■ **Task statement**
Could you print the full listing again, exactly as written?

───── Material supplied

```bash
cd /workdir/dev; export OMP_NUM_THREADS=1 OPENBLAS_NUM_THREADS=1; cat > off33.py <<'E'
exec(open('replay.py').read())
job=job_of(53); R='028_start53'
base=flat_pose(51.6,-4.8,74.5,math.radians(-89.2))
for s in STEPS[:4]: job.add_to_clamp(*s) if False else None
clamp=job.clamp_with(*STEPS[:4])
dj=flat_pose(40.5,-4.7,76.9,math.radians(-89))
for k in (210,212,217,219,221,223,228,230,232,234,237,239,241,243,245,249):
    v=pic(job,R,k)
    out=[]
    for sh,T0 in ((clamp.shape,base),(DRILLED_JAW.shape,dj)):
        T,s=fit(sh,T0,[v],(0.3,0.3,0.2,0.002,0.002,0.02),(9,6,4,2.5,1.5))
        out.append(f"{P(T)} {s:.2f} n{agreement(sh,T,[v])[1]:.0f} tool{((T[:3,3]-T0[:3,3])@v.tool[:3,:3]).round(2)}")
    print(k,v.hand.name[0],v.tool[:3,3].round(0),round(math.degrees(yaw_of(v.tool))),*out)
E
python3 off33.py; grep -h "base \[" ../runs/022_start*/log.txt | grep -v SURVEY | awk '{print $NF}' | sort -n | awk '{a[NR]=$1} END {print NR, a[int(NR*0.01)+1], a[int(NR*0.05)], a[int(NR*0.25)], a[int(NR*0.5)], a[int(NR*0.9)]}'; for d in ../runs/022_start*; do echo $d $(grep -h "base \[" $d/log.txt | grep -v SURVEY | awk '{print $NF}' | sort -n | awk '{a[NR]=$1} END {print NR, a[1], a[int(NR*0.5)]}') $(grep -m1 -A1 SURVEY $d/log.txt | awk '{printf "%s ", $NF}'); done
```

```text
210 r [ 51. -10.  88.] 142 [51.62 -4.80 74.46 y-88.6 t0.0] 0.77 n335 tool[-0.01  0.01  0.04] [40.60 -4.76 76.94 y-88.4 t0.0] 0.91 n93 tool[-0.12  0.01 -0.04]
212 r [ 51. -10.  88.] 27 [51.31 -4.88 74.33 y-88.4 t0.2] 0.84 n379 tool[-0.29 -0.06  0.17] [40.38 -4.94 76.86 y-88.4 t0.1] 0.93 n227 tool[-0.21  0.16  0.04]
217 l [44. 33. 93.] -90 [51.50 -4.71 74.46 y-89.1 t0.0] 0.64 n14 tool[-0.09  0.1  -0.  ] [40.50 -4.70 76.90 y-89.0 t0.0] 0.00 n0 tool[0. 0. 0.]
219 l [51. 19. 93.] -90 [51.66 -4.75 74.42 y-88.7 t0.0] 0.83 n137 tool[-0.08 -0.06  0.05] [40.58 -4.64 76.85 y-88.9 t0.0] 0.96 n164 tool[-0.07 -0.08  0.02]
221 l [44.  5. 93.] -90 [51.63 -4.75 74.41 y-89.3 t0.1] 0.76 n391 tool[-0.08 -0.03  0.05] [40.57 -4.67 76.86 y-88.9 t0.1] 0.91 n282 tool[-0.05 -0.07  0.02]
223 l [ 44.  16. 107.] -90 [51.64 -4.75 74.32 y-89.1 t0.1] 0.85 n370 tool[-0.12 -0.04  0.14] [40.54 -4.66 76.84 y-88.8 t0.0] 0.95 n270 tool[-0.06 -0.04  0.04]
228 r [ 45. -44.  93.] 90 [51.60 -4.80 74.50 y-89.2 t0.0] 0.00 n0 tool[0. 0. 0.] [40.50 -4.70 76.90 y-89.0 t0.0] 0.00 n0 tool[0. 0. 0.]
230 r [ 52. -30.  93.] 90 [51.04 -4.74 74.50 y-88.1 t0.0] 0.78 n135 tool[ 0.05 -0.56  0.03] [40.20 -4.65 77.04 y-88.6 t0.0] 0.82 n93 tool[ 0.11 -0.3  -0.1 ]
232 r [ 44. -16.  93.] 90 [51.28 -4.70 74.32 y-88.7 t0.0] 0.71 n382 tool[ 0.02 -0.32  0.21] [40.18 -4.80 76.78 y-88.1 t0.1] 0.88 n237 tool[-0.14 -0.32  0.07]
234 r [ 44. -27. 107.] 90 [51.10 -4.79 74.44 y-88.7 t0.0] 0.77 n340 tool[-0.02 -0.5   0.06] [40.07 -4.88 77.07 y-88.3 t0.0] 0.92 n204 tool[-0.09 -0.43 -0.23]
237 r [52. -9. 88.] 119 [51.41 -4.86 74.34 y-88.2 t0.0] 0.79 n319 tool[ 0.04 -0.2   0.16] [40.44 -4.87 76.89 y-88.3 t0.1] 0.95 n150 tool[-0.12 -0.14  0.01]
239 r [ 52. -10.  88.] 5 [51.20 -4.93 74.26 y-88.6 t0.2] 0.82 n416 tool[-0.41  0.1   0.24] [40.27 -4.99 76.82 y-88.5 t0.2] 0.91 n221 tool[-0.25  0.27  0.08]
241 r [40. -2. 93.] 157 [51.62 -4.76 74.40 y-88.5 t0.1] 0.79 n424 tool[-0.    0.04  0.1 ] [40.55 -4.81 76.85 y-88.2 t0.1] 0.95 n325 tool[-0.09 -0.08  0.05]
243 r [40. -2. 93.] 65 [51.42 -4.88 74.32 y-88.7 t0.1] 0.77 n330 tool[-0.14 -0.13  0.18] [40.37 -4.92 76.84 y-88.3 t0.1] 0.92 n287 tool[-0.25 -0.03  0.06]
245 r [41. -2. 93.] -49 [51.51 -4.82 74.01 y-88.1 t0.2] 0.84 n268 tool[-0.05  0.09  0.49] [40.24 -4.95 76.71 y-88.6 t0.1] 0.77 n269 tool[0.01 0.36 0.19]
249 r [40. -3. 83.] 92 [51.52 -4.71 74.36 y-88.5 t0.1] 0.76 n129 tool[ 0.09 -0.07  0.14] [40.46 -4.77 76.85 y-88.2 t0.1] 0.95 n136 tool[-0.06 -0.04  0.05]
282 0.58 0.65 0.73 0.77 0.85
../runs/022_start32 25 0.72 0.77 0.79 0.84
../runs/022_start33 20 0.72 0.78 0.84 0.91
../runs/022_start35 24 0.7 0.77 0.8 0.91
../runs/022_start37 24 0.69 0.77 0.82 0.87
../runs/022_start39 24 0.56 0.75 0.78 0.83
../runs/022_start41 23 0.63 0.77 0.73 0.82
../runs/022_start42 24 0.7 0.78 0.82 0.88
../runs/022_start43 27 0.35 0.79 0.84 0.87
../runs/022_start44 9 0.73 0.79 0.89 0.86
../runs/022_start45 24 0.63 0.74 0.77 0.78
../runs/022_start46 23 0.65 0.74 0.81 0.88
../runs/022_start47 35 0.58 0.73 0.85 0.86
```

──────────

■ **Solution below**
```bash
cd /workdir/dev; export OMP_NUM_THREADS=1 OPENBLAS_NUM_THREADS=1; cat > off33.py <<'E'
exec(open('replay.py').read())
job=job_of(53); R='028_start53'
base=flat_pose(51.6,-4.8,74.5,math.radians(-89.2))
for s in STEPS[:4]: job.add_to_clamp(*s) if False else None
clamp=job.clamp_with(*STEPS[:4])
dj=flat_pose(40.5,-4.7,76.9,math.radians(-89))
for k in (210,212,217,219,221,223,228,230,232,234,237,239,241,243,245,249):
    v=pic(job,R,k)
    out=[]
    for sh,T0 in ((clamp.shape,base),(DRILLED_JAW.shape,dj)):
        T,s=fit(sh,T0,[v],(0.3,0.3,0.2,0.002,0.002,0.02),(9,6,4,2.5,1.5))
        out.append(f"{P(T)} {s:.2f} n{agreement(sh,T,[v])[1]:.0f} tool{((T[:3,3]-T0[:3,3])@v.tool[:3,:3]).round(2)}")
    print(k,v.hand.name[0],v.tool[:3,3].round(0),round(math.degrees(yaw_of(v.tool))),*out)
E
python3 off33.py; grep -h "base \[" ../runs/022_start*/log.txt | grep -v SURVEY | awk '{print $NF}' | sort -n | awk '{a[NR]=$1} END {print NR, a[int(NR*0.01)+1], a[int(NR*0.05)], a[int(NR*0.25)], a[int(NR*0.5)], a[int(NR*0.9)]}'; for d in ../runs/022_start*; do echo $d $(grep -h "base \[" $d/log.txt | grep -v SURVEY | awk '{print $NF}' | sort -n | awk '{a[NR]=$1} END {print NR, a[1], a[int(NR*0.5)]}') $(grep -m1 -A1 SURVEY $d/log.txt | awk '{printf "%s ", $NF}'); done
```

```text
210 r [ 51. -10.  88.] 142 [51.62 -4.80 74.46 y-88.6 t0.0] 0.77 n335 tool[-0.01  0.01  0.04] [40.60 -4.76 76.94 y-88.4 t0.0] 0.91 n93 tool[-0.12  0.01 -0.04]
212 r [ 51. -10.  88.] 27 [51.31 -4.88 74.33 y-88.4 t0.2] 0.84 n379 tool[-0.29 -0.06  0.17] [40.38 -4.94 76.86 y-88.4 t0.1] 0.93 n227 tool[-0.21  0.16  0.04]
217 l [44. 33. 93.] -90 [51.50 -4.71 74.46 y-89.1 t0.0] 0.64 n14 tool[-0.09  0.1  -0.  ] [40.50 -4.70 76.90 y-89.0 t0.0] 0.00 n0 tool[0. 0. 0.]
219 l [51. 19. 93.] -90 [51.66 -4.75 74.42 y-88.7 t0.0] 0.83 n137 tool[-0.08 -0.06  0.05] [40.58 -4.64 76.85 y-88.9 t0.0] 0.96 n164 tool[-0.07 -0.08  0.02]
221 l [44.  5. 93.] -90 [51.63 -4.75 74.41 y-89.3 t0.1] 0.76 n391 tool[-0.08 -0.03  0.05] [40.57 -4.67 76.86 y-88.9 t0.1] 0.91 n282 tool[-0.05 -0.07  0.02]
223 l [ 44.  16. 107.] -90 [51.64 -4.75 74.32 y-89.1 t0.1] 0.85 n370 tool[-0.12 -0.04  0.14] [40.54 -4.66 76.84 y-88.8 t0.0] 0.95 n270 tool[-0.06 -0.04  0.04]
228 r [ 45. -44.  93.] 90 [51.60 -4.80 74.50 y-89.2 t0.0] 0.00 n0 tool[0. 0. 0.] [40.50 -4.70 76.90 y-89.0 t0.0] 0.00 n0 tool[0. 0. 0.]
230 r [ 52. -30.  93.] 90 [51.04 -4.74 74.50 y-88.1 t0.0] 0.78 n135 tool[ 0.05 -0.56  0.03] [40.20 -4.65 77.04 y-88.6 t0.0] 0.82 n93 tool[ 0.11 -0.3  -0.1 ]
232 r [ 44. -16.  93.] 90 [51.28 -4.70 74.32 y-88.7 t0.0] 0.71 n382 tool[ 0.02 -0.32  0.21] [40.18 -4.80 76.78 y-88.1 t0.1] 0.88 n237 tool[-0.14 -0.32  0.07]
234 r [ 44. -27. 107.] 90 [51.10 -4.79 74.44 y-88.7 t0.0] 0.77 n340 tool[-0.02 -0.5   0.06] [40.07 -4.88 77.07 y-88.3 t0.0] 0.92 n204 tool[-0.09 -0.43 -0.23]
237 r [52. -9. 88.] 119 [51.41 -4.86 74.34 y-88.2 t0.0] 0.79 n319 tool[ 0.04 -0.2   0.16] [40.44 -4.87 76.89 y-88.3 t0.1] 0.95 n150 tool[-0.12 -0.14  0.01]
239 r [ 52. -10.  88.] 5 [51.20 -4.93 74.26 y-88.6 t0.2] 0.82 n416 tool[-0.41  0.1   0.24] [40.27 -4.99 76.82 y-88.5 t0.2] 0.91 n221 tool[-0.25  0.27  0.08]
241 r [40. -2. 93.] 157 [51.62 -4.76 74.40 y-88.5 t0.1] 0.79 n424 tool[-0.    0.04  0.1 ] [40.55 -4.81 76.85 y-88.2 t0.1] 0.95 n325 tool[-0.09 -0.08  0.05]
243 r [40. -2. 93.] 65 [51.42 -4.88 74.32 y-88.7 t0.1] 0.77 n330 tool[-0.14 -0.13  0.18] [40.37 -4.92 76.84 y-88.3 t0.1] 0.92 n287 tool[-0.25 -0.03  0.06]
245 r [41. -2. 93.] -49 [51.51 -4.82 74.01 y-88.1 t0.2] 0.84 n268 tool[-0.05  0.09  0.49] [40.24 -4.95 76.71 y-88.6 t0.1] 0.77 n269 tool[0.01 0.36 0.19]
249 r [40. -3. 83.] 92 [51.52 -4.71 74.36 y-88.5 t0.1] 0.76 n129 tool[ 0.09 -0.07  0.14] [40.46 -4.77 76.85 y-88.2 t0.1] 0.95 n136 tool[-0.06 -0.04  0.05]
282 0.58 0.65 0.73 0.77 0.85
../runs/022_start32 25 0.72 0.77 0.79 0.84
../runs/022_start33 20 0.72 0.78 0.84 0.91
../runs/022_start35 24 0.7 0.77 0.8 0.91
../runs/022_start37 24 0.69 0.77 0.82 0.87
../runs/022_start39 24 0.56 0.75 0.78 0.83
../runs/022_start41 23 0.63 0.77 0.73 0.82
../runs/022_start42 24 0.7 0.78 0.82 0.88
../runs/022_start43 27 0.35 0.79 0.84 0.87
../runs/022_start44 9 0.73 0.79 0.89 0.86
../runs/022_start45 24 0.63 0.74 0.77 0.78
../runs/022_start46 23 0.65 0.74 0.81 0.88
../runs/022_start47 35 0.58 0.73 0.85 0.86
```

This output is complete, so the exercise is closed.